Another way of putting it is that animosity fuels gullibility. If you like or respect someone, you’re immediately skeptical of negative claims, and the more outlandish the claim, the more skeptical you’ll be. But if you loathe a person or a population, in a perverse way you become more receptive to the worst stories. After all, they’re the ones that vindicate your hatred the most.

But as our conspiracy crisis continues, I’m realizing that explaining gullibility primarily through the lens of animosity is incomplete.

The problem, then, isn’t just with right-wing villainization, it’s with who the right elevates as its champions. Every movement elevates heroes and leaders, but in the age of Trump, the right’s heroes are created almost entirely through pugilism and confrontation, not through inspiration or elevation. . . . . The first rule of the right is simple: You must fight. In their minds, McCain didn’t fight, so he lost. Romney didn’t fight, so he lost. Trump fought, so he won.

And if your chief combatant is also a gullible conspiracy theorist, then it orients the entire community toward the most lurid of tales.

Of course the friend/enemy distinction is older than politics, but the twist here is that right-wing media doesn’t just elevate the wrong heroes — by making the mainstream media an enemy every bit as loathed as its partisan political opponents — it also walls itself off from accountability. . . . . In this world, the conspiracy theorists are both the fact-finders and the fact-checkers, and there is no restraint on the reach of their lies.

A real-world example helps explain the dynamic. A few days ago, several people I know shared a viral social media post from a Newsmax host named David Harris Jr. that included a video that purported to show a line of Somali illegal immigrants waiting to get driver’s licenses . . . Almost immediately, both local media and Florida officials debunked the video. Christina Pushaw, a spokesperson for Gov. Ron DeSantis, posted, “The people waiting for driver licenses & IDs in the video are black AMERICANS. Not Somalians or any type of illegal aliens!”

But MAGA scorns the mainstream media, and it is skeptical of DeSantis after he challenged Trump. In the friend/enemy world of the right, the allegation came from a friend, all the debunking came from enemies, and why would anyone believe those terrible people?

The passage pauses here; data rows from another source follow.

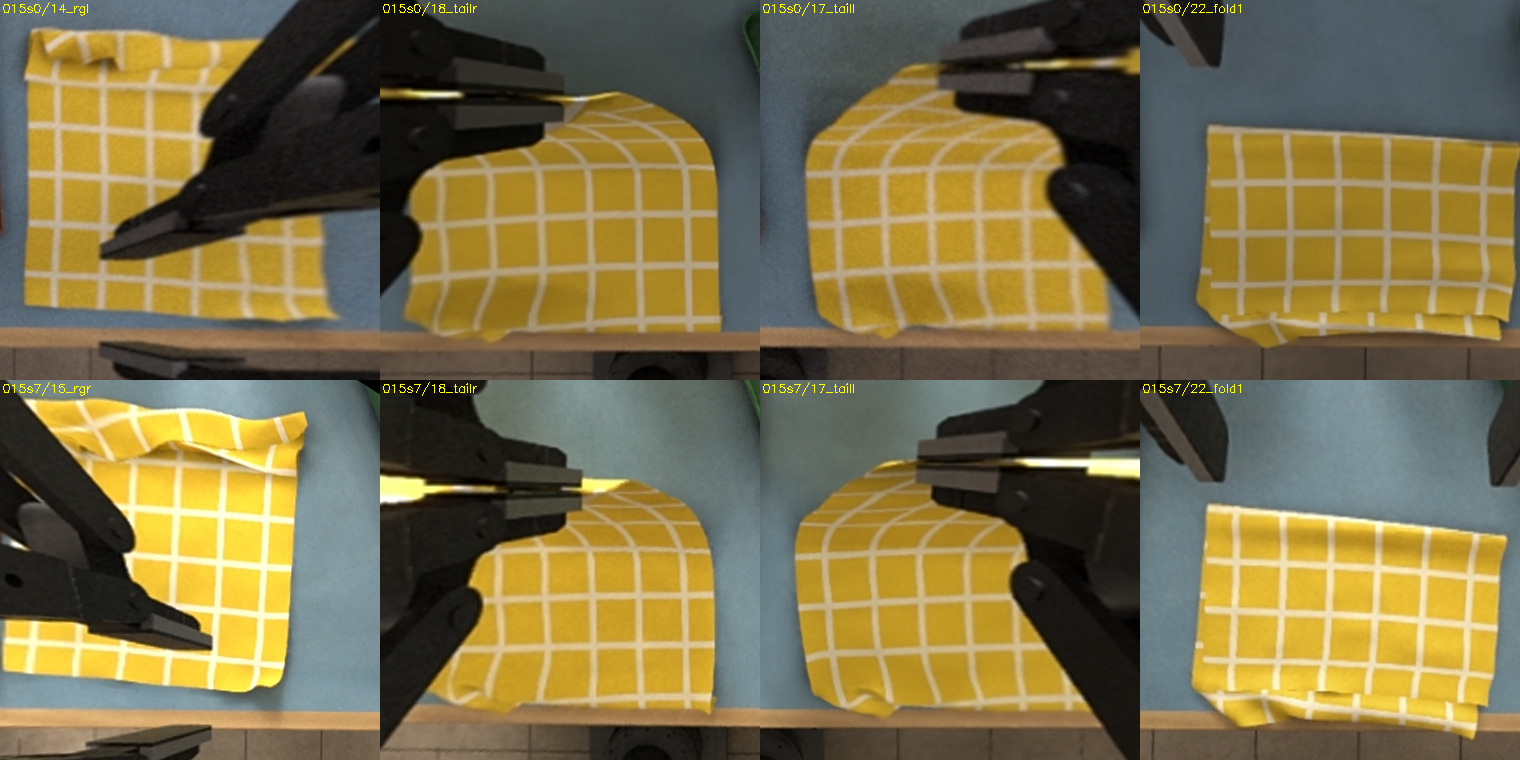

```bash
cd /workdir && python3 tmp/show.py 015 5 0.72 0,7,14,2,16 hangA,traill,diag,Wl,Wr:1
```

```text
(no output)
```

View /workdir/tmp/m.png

To make matters worse, when you talk to people who are deeply embedded in MAGA America, you know that the friend/enemy distinction isn’t just relevant to how they view public figures, it also applies to personal relationships. MAGA is a very tightly knit community, which gives its members an immense amount of purpose, joy and fellowship, but that community is conditioned on unwavering support for Trump.

How many times can a friend lie to you and remain a friend? Ordinary Republicans should be offended at the way their own media has treated them. They should be outraged at the lack of respect for their independence and intelligence. But for now, they hate or fear their enemies so much that they will not properly vet their friends, and when your friend in chief is Donald Trump, then you will be led astray.